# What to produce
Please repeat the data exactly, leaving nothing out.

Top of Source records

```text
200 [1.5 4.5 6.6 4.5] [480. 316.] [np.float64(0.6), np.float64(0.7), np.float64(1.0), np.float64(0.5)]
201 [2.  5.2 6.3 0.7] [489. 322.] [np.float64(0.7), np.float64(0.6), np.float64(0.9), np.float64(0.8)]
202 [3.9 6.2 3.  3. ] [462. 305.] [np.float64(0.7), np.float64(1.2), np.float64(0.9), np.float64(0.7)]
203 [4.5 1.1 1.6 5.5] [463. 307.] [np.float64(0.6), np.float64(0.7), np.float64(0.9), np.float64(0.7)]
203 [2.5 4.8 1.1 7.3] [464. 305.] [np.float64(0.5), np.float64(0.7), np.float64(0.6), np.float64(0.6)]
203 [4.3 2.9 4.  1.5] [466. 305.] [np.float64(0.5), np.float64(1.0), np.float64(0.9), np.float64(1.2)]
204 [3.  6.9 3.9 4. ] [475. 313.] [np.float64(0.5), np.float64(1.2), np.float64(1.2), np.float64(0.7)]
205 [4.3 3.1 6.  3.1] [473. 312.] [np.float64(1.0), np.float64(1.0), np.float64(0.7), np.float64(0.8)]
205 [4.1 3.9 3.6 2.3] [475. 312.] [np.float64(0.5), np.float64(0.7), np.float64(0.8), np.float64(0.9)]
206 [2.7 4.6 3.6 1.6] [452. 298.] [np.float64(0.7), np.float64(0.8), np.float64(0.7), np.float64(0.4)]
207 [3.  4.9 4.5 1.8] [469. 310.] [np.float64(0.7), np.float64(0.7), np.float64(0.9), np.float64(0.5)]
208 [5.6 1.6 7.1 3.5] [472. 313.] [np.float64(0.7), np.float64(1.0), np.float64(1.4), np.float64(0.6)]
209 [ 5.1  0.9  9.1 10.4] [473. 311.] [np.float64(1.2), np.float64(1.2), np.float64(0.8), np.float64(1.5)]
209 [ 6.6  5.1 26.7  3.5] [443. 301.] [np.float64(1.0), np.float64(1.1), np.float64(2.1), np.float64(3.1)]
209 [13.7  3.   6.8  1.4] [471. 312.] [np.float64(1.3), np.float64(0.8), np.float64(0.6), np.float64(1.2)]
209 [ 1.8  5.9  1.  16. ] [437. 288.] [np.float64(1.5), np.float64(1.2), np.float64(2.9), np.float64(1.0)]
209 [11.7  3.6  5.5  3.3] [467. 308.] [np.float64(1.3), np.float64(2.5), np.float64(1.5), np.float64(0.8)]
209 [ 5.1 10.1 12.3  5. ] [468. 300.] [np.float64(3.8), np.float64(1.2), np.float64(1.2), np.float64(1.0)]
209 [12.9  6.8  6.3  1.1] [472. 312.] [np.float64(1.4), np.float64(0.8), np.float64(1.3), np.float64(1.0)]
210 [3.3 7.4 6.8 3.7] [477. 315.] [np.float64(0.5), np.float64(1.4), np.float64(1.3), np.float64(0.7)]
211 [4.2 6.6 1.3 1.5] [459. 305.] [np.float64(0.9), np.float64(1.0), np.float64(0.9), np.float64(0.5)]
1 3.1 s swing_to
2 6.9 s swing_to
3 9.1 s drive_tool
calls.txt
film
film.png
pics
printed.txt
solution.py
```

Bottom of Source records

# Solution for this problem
```text
200 [1.5 4.5 6.6 4.5] [480. 316.] [np.float64(0.6), np.float64(0.7), np.float64(1.0), np.float64(0.5)]
201 [2.  5.2 6.3 0.7] [489. 322.] [np.float64(0.7), np.float64(0.6), np.float64(0.9), np.float64(0.8)]
202 [3.9 6.2 3.  3. ] [462. 305.] [np.float64(0.7), np.float64(1.2), np.float64(0.9), np.float64(0.7)]
203 [4.5 1.1 1.6 5.5] [463. 307.] [np.float64(0.6), np.float64(0.7), np.float64(0.9), np.float64(0.7)]
203 [2.5 4.8 1.1 7.3] [464. 305.] [np.float64(0.5), np.float64(0.7), np.float64(0.6), np.float64(0.6)]
203 [4.3 2.9 4.  1.5] [466. 305.] [np.float64(0.5), np.float64(1.0), np.float64(0.9), np.float64(1.2)]
204 [3.  6.9 3.9 4. ] [475. 313.] [np.float64(0.5), np.float64(1.2), np.float64(1.2), np.float64(0.7)]
205 [4.3 3.1 6.  3.1] [473. 312.] [np.float64(1.0), np.float64(1.0), np.float64(0.7), np.float64(0.8)]
205 [4.1 3.9 3.6 2.3] [475. 312.] [np.float64(0.5), np.float64(0.7), np.float64(0.8), np.float64(0.9)]
206 [2.7 4.6 3.6 1.6] [452. 298.] [np.float64(0.7), np.float64(0.8), np.float64(0.7), np.float64(0.4)]
207 [3.  4.9 4.5 1.8] [469. 310.] [np.float64(0.7), np.float64(0.7), np.float64(0.9), np.float64(0.5)]
208 [5.6 1.6 7.1 3.5] [472. 313.] [np.float64(0.7), np.float64(1.0), np.float64(1.4), np.float64(0.6)]
209 [ 5.1  0.9  9.1 10.4] [473. 311.] [np.float64(1.2), np.float64(1.2), np.float64(0.8), np.float64(1.5)]
209 [ 6.6  5.1 26.7  3.5] [443. 301.] [np.float64(1.0), np.float64(1.1), np.float64(2.1), np.float64(3.1)]
209 [13.7  3.   6.8  1.4] [471. 312.] [np.float64(1.3), np.float64(0.8), np.float64(0.6), np.float64(1.2)]
209 [ 1.8  5.9  1.  16. ] [437. 288.] [np.float64(1.5), np.float64(1.2), np.float64(2.9), np.float64(1.0)]
209 [11.7  3.6  5.5  3.3] [467. 308.] [np.float64(1.3), np.float64(2.5), np.float64(1.5), np.float64(0.8)]
209 [ 5.1 10.1 12.3  5. ] [468. 300.] [np.float64(3.8), np.float64(1.2), np.float64(1.2), np.float64(1.0)]
209 [12.9  6.8  6.3  1.1] [472. 312.] [np.float64(1.4), np.float64(0.8), np.float64(1.3), np.float64(1.0)]
210 [3.3 7.4 6.8 3.7] [477. 315.] [np.float64(0.5), np.float64(1.4), np.float64(1.3), np.float64(0.7)]
211 [4.2 6.6 1.3 1.5] [459. 305.] [np.float64(0.9), np.float64(1.0), np.float64(0.9), np.float64(0.5)]
1 3.1 s swing_to
2 6.9 s swing_to
3 9.1 s drive_tool
calls.txt
film
film.png
pics
printed.txt
solution.py
```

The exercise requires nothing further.